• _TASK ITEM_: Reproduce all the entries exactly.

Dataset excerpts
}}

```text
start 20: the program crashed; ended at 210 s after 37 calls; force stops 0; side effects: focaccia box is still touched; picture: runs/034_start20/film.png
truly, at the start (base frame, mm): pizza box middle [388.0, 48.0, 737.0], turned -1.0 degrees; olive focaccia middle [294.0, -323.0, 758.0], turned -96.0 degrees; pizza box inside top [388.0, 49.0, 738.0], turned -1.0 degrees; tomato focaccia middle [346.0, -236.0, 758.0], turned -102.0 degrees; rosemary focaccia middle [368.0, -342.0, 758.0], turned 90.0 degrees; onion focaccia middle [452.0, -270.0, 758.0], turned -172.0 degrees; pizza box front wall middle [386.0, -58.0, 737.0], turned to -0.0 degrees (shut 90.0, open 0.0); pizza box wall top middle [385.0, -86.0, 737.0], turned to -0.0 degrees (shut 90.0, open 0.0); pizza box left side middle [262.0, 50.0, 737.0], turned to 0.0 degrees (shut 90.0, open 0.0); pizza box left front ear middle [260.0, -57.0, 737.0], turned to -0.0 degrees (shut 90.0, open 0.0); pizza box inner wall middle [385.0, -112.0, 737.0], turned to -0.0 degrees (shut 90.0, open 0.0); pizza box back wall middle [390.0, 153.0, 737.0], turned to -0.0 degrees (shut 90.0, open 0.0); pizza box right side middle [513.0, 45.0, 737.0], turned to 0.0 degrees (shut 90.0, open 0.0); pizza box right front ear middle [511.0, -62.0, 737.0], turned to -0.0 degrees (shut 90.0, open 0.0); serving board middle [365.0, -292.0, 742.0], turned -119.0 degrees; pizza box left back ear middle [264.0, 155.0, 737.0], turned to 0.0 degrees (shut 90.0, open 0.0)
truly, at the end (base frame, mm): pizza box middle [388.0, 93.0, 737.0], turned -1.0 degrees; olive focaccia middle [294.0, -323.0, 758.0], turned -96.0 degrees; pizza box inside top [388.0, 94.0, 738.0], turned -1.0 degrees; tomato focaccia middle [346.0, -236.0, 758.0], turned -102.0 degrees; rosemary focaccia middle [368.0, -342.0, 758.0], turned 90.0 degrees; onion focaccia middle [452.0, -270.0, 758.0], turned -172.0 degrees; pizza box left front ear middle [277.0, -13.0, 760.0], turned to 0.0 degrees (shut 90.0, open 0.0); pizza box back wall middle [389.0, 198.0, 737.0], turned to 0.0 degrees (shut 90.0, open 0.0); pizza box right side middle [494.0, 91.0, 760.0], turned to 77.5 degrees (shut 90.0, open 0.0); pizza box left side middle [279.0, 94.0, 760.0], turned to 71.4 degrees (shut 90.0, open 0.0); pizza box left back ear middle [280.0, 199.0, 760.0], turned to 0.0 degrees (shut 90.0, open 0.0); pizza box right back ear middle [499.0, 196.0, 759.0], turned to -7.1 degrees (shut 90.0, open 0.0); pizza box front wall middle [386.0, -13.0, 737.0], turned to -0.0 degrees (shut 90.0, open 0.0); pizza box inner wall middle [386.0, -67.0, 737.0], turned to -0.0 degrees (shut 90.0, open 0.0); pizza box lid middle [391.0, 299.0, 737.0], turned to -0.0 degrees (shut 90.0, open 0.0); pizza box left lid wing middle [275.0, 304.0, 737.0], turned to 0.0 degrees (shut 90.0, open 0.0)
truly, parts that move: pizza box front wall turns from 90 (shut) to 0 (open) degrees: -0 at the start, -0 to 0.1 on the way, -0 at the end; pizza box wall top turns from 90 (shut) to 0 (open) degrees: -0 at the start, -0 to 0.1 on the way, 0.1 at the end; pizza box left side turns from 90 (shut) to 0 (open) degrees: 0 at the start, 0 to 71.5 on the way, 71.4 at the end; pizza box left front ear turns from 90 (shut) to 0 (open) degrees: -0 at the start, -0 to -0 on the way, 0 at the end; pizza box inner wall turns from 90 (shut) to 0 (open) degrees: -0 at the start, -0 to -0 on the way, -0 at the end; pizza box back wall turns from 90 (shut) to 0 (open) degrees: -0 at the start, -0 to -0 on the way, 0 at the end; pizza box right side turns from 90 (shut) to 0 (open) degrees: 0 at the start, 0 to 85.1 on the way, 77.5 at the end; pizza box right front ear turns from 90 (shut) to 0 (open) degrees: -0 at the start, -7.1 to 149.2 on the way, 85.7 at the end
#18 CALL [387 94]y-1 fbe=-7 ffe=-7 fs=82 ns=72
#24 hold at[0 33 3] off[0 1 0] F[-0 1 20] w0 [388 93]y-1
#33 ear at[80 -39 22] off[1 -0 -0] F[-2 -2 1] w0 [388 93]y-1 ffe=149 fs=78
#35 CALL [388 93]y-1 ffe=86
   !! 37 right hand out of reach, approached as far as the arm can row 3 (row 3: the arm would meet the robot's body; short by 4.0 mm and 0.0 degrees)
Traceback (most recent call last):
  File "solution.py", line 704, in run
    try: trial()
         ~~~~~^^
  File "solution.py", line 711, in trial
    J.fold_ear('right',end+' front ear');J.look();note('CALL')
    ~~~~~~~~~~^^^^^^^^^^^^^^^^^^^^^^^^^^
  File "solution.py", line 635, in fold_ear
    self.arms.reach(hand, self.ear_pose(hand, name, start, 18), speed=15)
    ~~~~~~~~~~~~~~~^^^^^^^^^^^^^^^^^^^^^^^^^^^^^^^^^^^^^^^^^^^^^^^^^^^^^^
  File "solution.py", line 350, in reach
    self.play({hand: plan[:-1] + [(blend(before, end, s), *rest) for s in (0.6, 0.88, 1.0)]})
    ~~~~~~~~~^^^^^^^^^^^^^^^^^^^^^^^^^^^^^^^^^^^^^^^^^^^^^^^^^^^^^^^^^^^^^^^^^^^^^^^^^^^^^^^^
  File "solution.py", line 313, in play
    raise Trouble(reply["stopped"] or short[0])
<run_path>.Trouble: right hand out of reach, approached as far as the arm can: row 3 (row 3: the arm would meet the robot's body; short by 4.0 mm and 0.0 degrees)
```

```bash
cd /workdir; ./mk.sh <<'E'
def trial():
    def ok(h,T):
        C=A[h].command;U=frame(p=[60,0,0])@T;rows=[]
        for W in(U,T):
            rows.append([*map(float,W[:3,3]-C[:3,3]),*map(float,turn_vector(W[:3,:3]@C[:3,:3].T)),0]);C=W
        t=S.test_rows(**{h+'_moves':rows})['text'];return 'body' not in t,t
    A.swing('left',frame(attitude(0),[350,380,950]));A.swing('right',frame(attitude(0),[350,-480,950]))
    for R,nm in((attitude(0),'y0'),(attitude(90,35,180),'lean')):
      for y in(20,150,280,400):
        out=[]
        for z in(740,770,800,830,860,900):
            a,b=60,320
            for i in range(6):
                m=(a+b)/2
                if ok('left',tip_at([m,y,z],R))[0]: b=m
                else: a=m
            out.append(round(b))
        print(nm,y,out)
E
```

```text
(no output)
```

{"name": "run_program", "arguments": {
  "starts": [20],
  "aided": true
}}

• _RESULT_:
}}

```text
start 20: the program crashed; ended at 210 s after 37 calls; force stops 0; side effects: focaccia box is still touched; picture: runs/034_start20/film.png
truly, at the start (base frame, mm): pizza box middle [388.0, 48.0, 737.0], turned -1.0 degrees; olive focaccia middle [294.0, -323.0, 758.0], turned -96.0 degrees; pizza box inside top [388.0, 49.0, 738.0], turned -1.0 degrees; tomato focaccia middle [346.0, -236.0, 758.0], turned -102.0 degrees; rosemary focaccia middle [368.0, -342.0, 758.0], turned 90.0 degrees; onion focaccia middle [452.0, -270.0, 758.0], turned -172.0 degrees; pizza box front wall middle [386.0, -58.0, 737.0], turned to -0.0 degrees (shut 90.0, open 0.0); pizza box wall top middle [385.0, -86.0, 737.0], turned to -0.0 degrees (shut 90.0, open 0.0); pizza box left side middle [262.0, 50.0, 737.0], turned to 0.0 degrees (shut 90.0, open 0.0); pizza box left front ear middle [260.0, -57.0, 737.0], turned to -0.0 degrees (shut 90.0, open 0.0); pizza box inner wall middle [385.0, -112.0, 737.0], turned to -0.0 degrees (shut 90.0, open 0.0); pizza box back wall middle [390.0, 153.0, 737.0], turned to -0.0 degrees (shut 90.0, open 0.0); pizza box right side middle [513.0, 45.0, 737.0], turned to 0.0 degrees (shut 90.0, open 0.0); pizza box right front ear middle [511.0, -62.0, 737.0], turned to -0.0 degrees (shut 90.0, open 0.0); serving board middle [365.0, -292.0, 742.0], turned -119.0 degrees; pizza box left back ear middle [264.0, 155.0, 737.0], turned to 0.0 degrees (shut 90.0, open 0.0)
truly, at the end (base frame, mm): pizza box middle [388.0, 93.0, 737.0], turned -1.0 degrees; olive focaccia middle [294.0, -323.0, 758.0], turned -96.0 degrees; pizza box inside top [388.0, 94.0, 738.0], turned -1.0 degrees; tomato focaccia middle [346.0, -236.0, 758.0], turned -102.0 degrees; rosemary focaccia middle [368.0, -342.0, 758.0], turned 90.0 degrees; onion focaccia middle [452.0, -270.0, 758.0], turned -172.0 degrees; pizza box left front ear middle [277.0, -13.0, 760.0], turned to 0.0 degrees (shut 90.0, open 0.0); pizza box back wall middle [389.0, 198.0, 737.0], turned to 0.0 degrees (shut 90.0, open 0.0); pizza box right side middle [494.0, 91.0, 760.0], turned to 77.5 degrees (shut 90.0, open 0.0); pizza box left side middle [279.0, 94.0, 760.0], turned to 71.4 degrees (shut 90.0, open 0.0); pizza box left back ear middle [280.0, 199.0, 760.0], turned to 0.0 degrees (shut 90.0, open 0.0); pizza box right back ear middle [499.0, 196.0, 759.0], turned to -7.1 degrees (shut 90.0, open 0.0); pizza box front wall middle [386.0, -13.0, 737.0], turned to -0.0 degrees (shut 90.0, open 0.0); pizza box inner wall middle [386.0, -67.0, 737.0], turned to -0.0 degrees (shut 90.0, open 0.0); pizza box lid middle [391.0, 299.0, 737.0], turned to -0.0 degrees (shut 90.0, open 0.0); pizza box left lid wing middle [275.0, 304.0, 737.0], turned to 0.0 degrees (shut 90.0, open 0.0)
truly, parts that move: pizza box front wall turns from 90 (shut) to 0 (open) degrees: -0 at the start, -0 to 0.1 on the way, -0 at the end; pizza box wall top turns from 90 (shut) to 0 (open) degrees: -0 at the start, -0 to 0.1 on the way, 0.1 at the end; pizza box left side turns from 90 (shut) to 0 (open) degrees: 0 at the start, 0 to 71.5 on the way, 71.4 at the end; pizza box left front ear turns from 90 (shut) to 0 (open) degrees: -0 at the start, -0 to -0 on the way, 0 at the end; pizza box inner wall turns from 90 (shut) to 0 (open) degrees: -0 at the start, -0 to -0 on the way, -0 at the end; pizza box back wall turns from 90 (shut) to 0 (open) degrees: -0 at the start, -0 to -0 on the way, 0 at the end; pizza box right side turns from 90 (shut) to 0 (open) degrees: 0 at the start, 0 to 85.1 on the way, 77.5 at the end; pizza box right front ear turns from 90 (shut) to 0 (open) degrees: -0 at the start, -7.1 to 149.2 on the way, 85.7 at the end
#18 CALL [387 94]y-1 fbe=-7 ffe=-7 fs=82 ns=72
#24 hold at[0 33 3] off[0 1 0] F[-0 1 20] w0 [388 93]y-1
#33 ear at[80 -39 22] off[1 -0 -0] F[-2 -2 1] w0 [388 93]y-1 ffe=149 fs=78
#35 CALL [388 93]y-1 ffe=86
   !! 37 right hand out of reach, approached as far as the arm can row 3 (row 3: the arm would meet the robot's body; short by 4.0 mm and 0.0 degrees)
Traceback (most recent call last):
  File "solution.py", line 704, in run
    try: trial()
         ~~~~~^^
  File "solution.py", line 711, in trial
    J.fold_ear('right',end+' front ear');J.look();note('CALL')
    ~~~~~~~~~~^^^^^^^^^^^^^^^^^^^^^^^^^^
  File "solution.py", line 635, in fold_ear
    self.arms.reach(hand, self.ear_pose(hand, name, start, 18), speed=15)
    ~~~~~~~~~~~~~~~^^^^^^^^^^^^^^^^^^^^^^^^^^^^^^^^^^^^^^^^^^^^^^^^^^^^^^
  File "solution.py", line 350, in reach
    self.play({hand: plan[:-1] + [(blend(before, end, s), *rest) for s in (0.6, 0.88, 1.0)]})
    ~~~~~~~~~^^^^^^^^^^^^^^^^^^^^^^^^^^^^^^^^^^^^^^^^^^^^^^^^^^^^^^^^^^^^^^^^^^^^^^^^^^^^^^^^
  File "solution.py", line 313, in play
    raise Trouble(reply["stopped"] or short[0])
<run_path>.Trouble: right hand out of reach, approached as far as the arm can: row 3 (row 3: the arm would meet the robot's body; short by 4.0 mm and 0.0 degrees)
```

```bash
cd /workdir; ./mk.sh <<'E'
def trial():
    def ok(h,T):
        C=A[h].command;U=frame(p=[60,0,0])@T;rows=[]
        for W in(U,T):
            rows.append([*map(float,W[:3,3]-C[:3,3]),*map(float,turn_vector(W[:3,:3]@C[:3,:3].T)),0]);C=W
        t=S.test_rows(**{h+'_moves':rows})['text'];return 'body' not in t,t
    A.swing('left',frame(attitude(0),[350,380,950]));A.swing('right',frame(attitude(0),[350,-480,950]))
    for R,nm in((attitude(0),'y0'),(attitude(90,35,180),'lean')):
      for y in(20,150,280,400):
        out=[]
        for z in(740,770,800,830,860,900):
            a,b=60,320
            for i in range(6):
                m=(a+b)/2
                if ok('left',tip_at([m,y,z],R))[0]: b=m
                else: a=m
            out.append(round(b))
        print(nm,y,out)
E
```

```text
(no output)
```

{"name": "run_program", "arguments": {
  "starts": [20],
  "aided": true
}}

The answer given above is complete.